Alex Miller (Clojure team)19:03:03

there is a news feed at https://clojure.org/news and I double-post anything technical or release-oriented over there

😁 4
felipebarros19:03:27

That's fair. If you need help I would gladly participate in that endeavour, since I'm still not proficient to contribute with Clojure code but I can create a really nice blog if you need.

felipebarros19:03:48

Problem is probably migration as you mentioned. Fair enough.

jmckitrick19:03:54

Is anyone here familiar with buddy authentication?

qqq19:03:58

"fns taking primitives only suport 4 or fewer args" <-- why ?

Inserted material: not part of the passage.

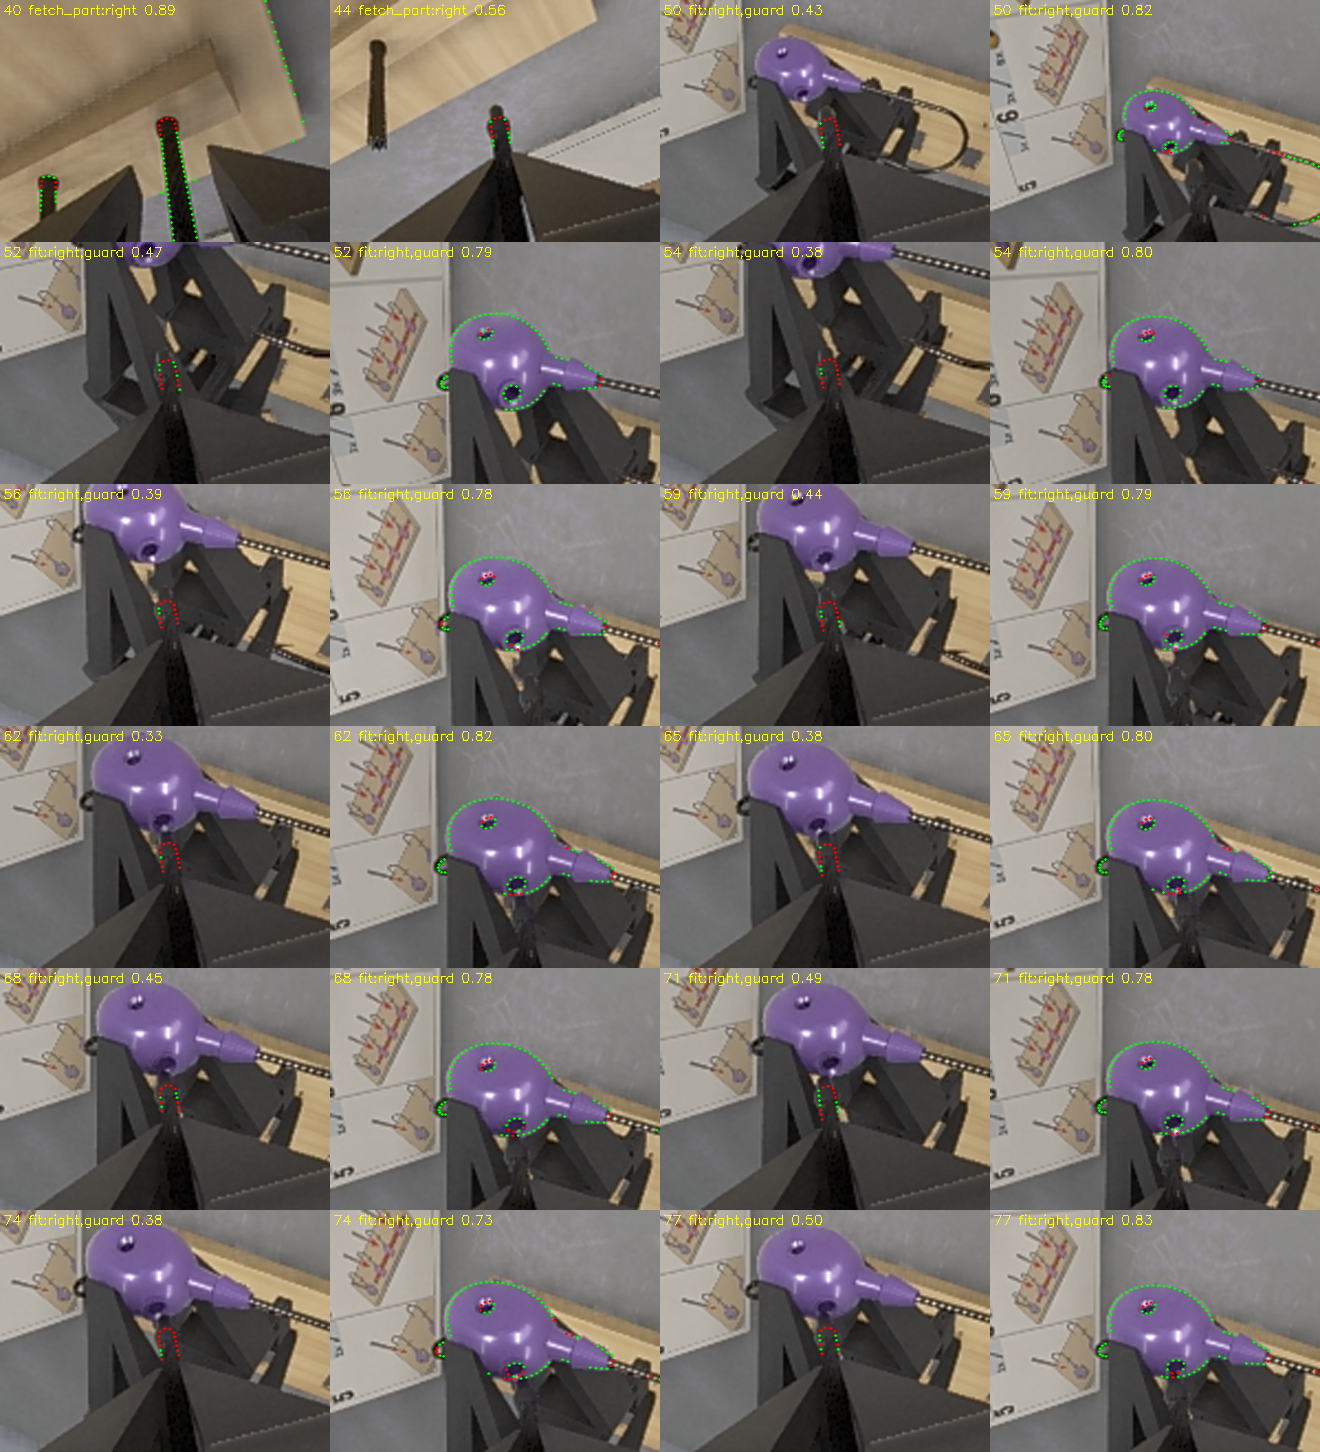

Alex Miller (Clojure team)19:03:13

because they all become combinatorial explosion in the IFn interface

Alex Miller (Clojure team)19:03:15

going to 5 will 800 more lines there :)

qqq19:03:14

damn, I need 6; will rewrite this code 🙂

Alex Miller (Clojure team)19:03:42

sometimes I have stuffed similar prim types in an array to get around that

Alex Miller (Clojure team)19:03:06

the other dirty option is to make a deftype which can have primitive fields

Alex Miller (Clojure team)19:03:44

and you never learned these dirty tricks from me

qqq19:03:10

I'm writing this computer vision algo in clojure, and the 4-arg limit is limiting my ability to refactor, the deftype to group the arguments sounds really nice though, it's like a typed hashmap

Alex Miller (Clojure team)19:03:13

they can be mutable fields too for double extra dirty clojure

Alex Miller (Clojure team)19:03:40

but at some point I usually find it’s easier to just write the critical bit in Java

bronsa20:03:37

an alternative is to definterface a prim invoke method

bronsa20:03:57

but as @alexmiller suggests, it's usually easier to write some java

pavani22:03:08

I am looking for a way to find date of the nth day of a month. For ex : date of 3rd monday in March for the year 2018. Is there a good way to do this with org.joda.time.DateTime

qqq22:03:56

This is probably in the realm of premature optimization. However, suppose I have:

(deftype Foo [^float x ^float y ^long idx])
x = vector of Foos
Now, standard would x = vector of refs that each point to a 'Foo' object (but not necessarily consecutive in memory) Is there a way to tell the vector to 'pack' the Foo's one next to the other ?

ghadi22:03:56

No, not until valuetypes come in the JVM

qqq23:03:35

so the closest thing we can do is to 'transpose' the data, so instead of Vector of Foo's, we have triplet of float-array, float-array, long-array ?

ghadi23:03:57

This exact usecase is something Brian Goetz brings up for value types. People trading maintainability for performance

ghadi23:03:25

(he gives an example of an array of 2d points)

Sallide23:03:46

I don't really know any of the CS theory behind either, but is core.async closer to CSP or actor model?

Sallide23:03:54

i'll give that a skim, thank you

schmee23:03:43

has anyone looked into using Minimal Value Types with Clojure? https://wiki.openjdk.java.net/display/valhalla/Minimal+Value+Types

qqq23:03:29

Why is not inheriting from Object an advantage?

ghadi23:03:33

It's not a thing yet

ghadi23:03:38

It will be interesting to see what shakes out of the experiments. Clojure tends to box everything now (think of map in the stdlib)

pablore23:03:42

I dont get what does this accomplish. Could this help java get rid of the primitives types?